Congress seeks to avoid eurozone struggles and damage to the credit rating of the British pound in the US.




This week, President Obama urged Congress to compromise on the so-called debt ceiling, the legal ceiling for federal debt, and agree to a new budget that balances America’s books. Policy experts and politicians have prophesied that any prolonged bipartisan stalemate would plunge the United States into a new economic crisis. It appears that the Congressional “Gang of Six”, made up of top lawmakers from both sides of the island, has finally agreed to go ahead with talks to cut nearly $ 3.7 trillion in federal spending over the next 10 years.
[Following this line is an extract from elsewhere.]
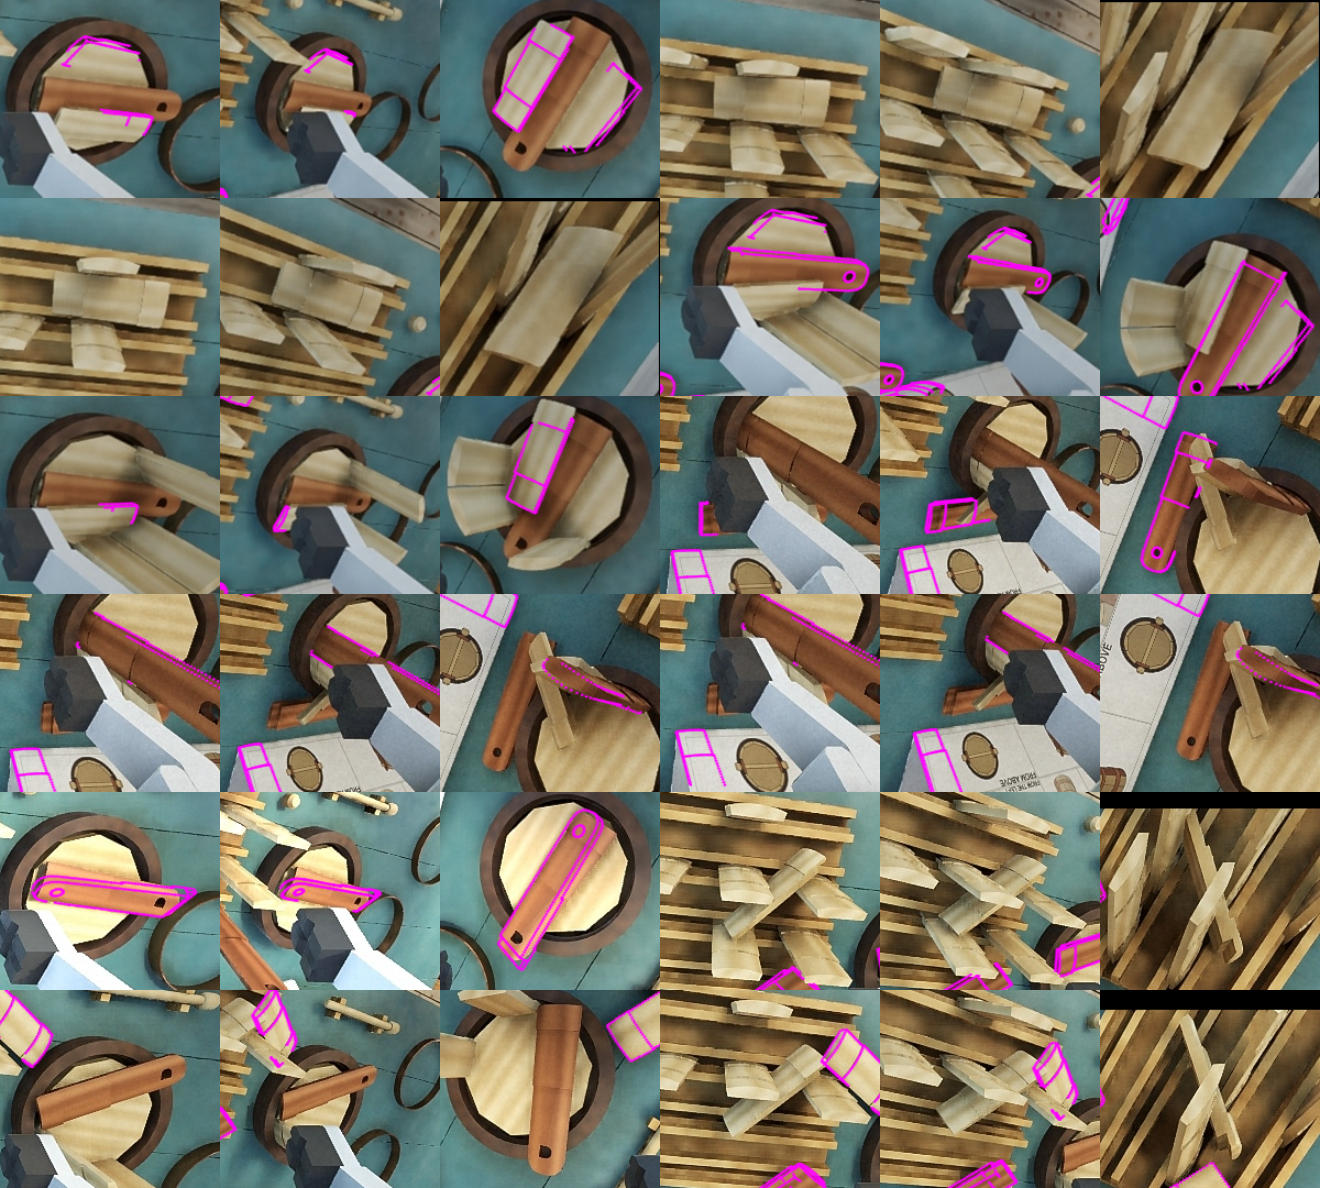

Although it is unclear from which programs and jurisdictions this money will come, it is clear that reaching a final version of any subsequent compromises and bills, in the bipartisan House and Senate, will be long and harrowing.

Credit card bills become a headache for everyone

Much of the United States will be relieved that the US government is not shutting down, as it threatened many times earlier this spring. Some may recall the thousands of government employees who were suspended because lawmakers could not reach an agreement on the federal budget.

Evidently, even the most powerful people in the country are struggling to dominate spending and control their credit.

These temporary lapses in government underscore the availability or lack of new credit and new credit alternatives. US lawmakers are effectively engaged in what many credit card customers would recognize as credit card negotiation.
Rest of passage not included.